Auteurs : Kamila Benayada, Jaime Correa, Jennifer Connelly, Veronique Eleftériou-Perrin, Pierre Floquet, Jean Foubert, William Gleeson, Véronique Ha Van, Ariane Hudelet, Anne Hurault-Paupe, Paricia Kruth, Catherine Marcangeli, Mark Meigs, Guillaume Mouleux, François Specq, Penny Starfield, Barbara Turquier
Pause déjeuner
14h-14h30 Jean-François Baillon (CLIMAS – Université Bordeaux Montaigne)
Images en souffrance ? Quand le cinéma met à mal la parole
Du cinéma d’animation expérimental de Len Lye, Norman MacLaren (Blinkity Blank, Caprice en couleurs) et des Frères Quay (In Absentia, 2000) au cinéma underground de Kenneth Anger (Invocation of My Demon Brother) ou au cinéma expérimental tout court (Annabel Nicolson, Slides), un certain cinéma trouve matière à lancer des défis à la mise en paroles de l’expérience visuelle qu’il propose au spectateur. Pour autant un cinéma plus narratif, de Kubrick (2001 : a space odyssey, 1968) à Nicolas Roeg (le bien nommé Don’t Look Now, 1973) n’est pas exempt de ces moments de dissemblance où le spectateur est au bord de « ne pas voir », selon la formule derridienne. Comment alors accorder les mots à l’expérience visuelle, et tout d’abord, cela a-t-il encore un sens ? N’est-ce pas plutôt à une expérience de l’invisible condition du visible, théorisée par Merleau-Ponty et d’autres, que nous sommes conviés, et ne faudrait-il pas alors, en adéquation avec cette expérience, nous acheminer vers cette « parole muette » qui donne son titre à un ouvrage de Jacques Rancière ? C’est à ce type de questionnement que la présente communication proposera d’associer l’auditoire, principalement à partir du court métrage de Stephen et Timothy Quay In Absentia (2000) et de brèves incursions dans le long métrage de Nicolas Roeg Don’t Look Now (1973).

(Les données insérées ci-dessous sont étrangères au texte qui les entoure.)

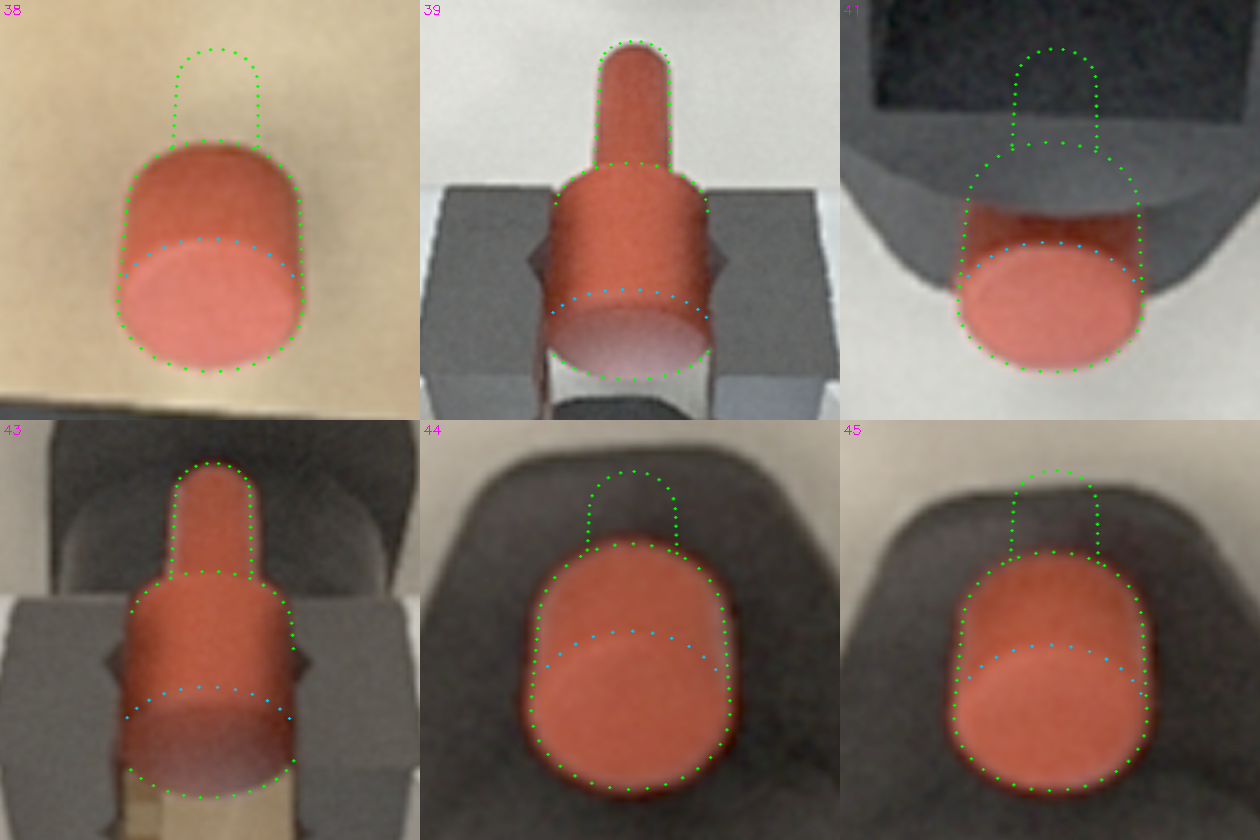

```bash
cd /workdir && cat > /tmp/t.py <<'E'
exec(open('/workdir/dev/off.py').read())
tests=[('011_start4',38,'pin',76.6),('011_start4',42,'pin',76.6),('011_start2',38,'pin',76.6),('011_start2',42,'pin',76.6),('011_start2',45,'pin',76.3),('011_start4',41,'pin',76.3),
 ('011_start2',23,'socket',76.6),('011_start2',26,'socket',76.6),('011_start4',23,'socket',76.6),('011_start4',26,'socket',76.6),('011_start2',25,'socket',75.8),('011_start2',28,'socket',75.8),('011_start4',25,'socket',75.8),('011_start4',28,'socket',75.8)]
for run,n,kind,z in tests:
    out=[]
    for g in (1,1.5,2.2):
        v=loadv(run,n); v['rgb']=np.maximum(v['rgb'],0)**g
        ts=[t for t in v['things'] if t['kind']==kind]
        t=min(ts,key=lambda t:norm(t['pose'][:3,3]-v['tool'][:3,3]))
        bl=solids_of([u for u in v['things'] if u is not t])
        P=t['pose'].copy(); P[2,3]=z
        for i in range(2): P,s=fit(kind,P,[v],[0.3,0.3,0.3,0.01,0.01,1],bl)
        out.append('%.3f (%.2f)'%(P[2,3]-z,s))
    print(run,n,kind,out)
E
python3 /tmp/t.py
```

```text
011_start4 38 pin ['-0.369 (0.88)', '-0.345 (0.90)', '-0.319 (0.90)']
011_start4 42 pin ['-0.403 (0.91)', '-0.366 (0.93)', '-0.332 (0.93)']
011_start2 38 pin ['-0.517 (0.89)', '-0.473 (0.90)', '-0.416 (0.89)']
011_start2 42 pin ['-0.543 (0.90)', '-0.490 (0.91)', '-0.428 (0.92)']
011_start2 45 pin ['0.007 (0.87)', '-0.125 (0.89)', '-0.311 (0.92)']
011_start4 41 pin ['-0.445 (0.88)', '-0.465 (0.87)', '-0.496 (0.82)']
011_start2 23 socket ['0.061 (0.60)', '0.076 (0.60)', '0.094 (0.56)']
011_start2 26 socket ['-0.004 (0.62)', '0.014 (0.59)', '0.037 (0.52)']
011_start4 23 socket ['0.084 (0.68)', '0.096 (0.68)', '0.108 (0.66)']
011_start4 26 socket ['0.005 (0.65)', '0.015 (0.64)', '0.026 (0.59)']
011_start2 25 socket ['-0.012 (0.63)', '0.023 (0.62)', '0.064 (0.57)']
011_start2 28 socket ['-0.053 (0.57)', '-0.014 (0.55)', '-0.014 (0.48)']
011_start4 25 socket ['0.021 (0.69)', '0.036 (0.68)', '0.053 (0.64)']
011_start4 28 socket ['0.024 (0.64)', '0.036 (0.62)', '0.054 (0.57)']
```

14h30-15h Loïc Chevalier (HiCSA Paris 1 - EPITECH)
Poétique de l'Indicible. Le monstre, le rêveur, le soldat: 3 exemples américains d'une grammaire cinématographique de l'ineffable.
Recherchant pour quelles œuvres le terme indicible est couramment utilisé pour décrire des films américains, nous nous sommes rapidement rendu compte qu'il affleurait d'abord dans le film d'horreur, avant de naviguer dans le cinéma de science fiction des années 1950 et notamment pour qualifier la figure du monstre et de l'extra-terrestre, pour finalement se retrouver étroitement lié à la figure d'auteurs comme David Lynch ou Terrence Malick.
En étudiant ces images que la critique qualifie d’indicibles, se révèle une pratique cinématographique fondée sur le hors champ, l'usage du son et d'une échelle de plan distanciant le spectateur de l'action, formant une grammaire cinématographique qui circule au delà du cinéma fantastique pour se retrouver dans des œuvres plus conventionnelles (nous prendrons ici appui sur le film de guerre).
Nous tenterons de montrer comment s'organise cette poétique de l'Indicible dans le cinéma américain et de quelles manières elle conduit à une autonomisation du plan et partant de l'image indicible.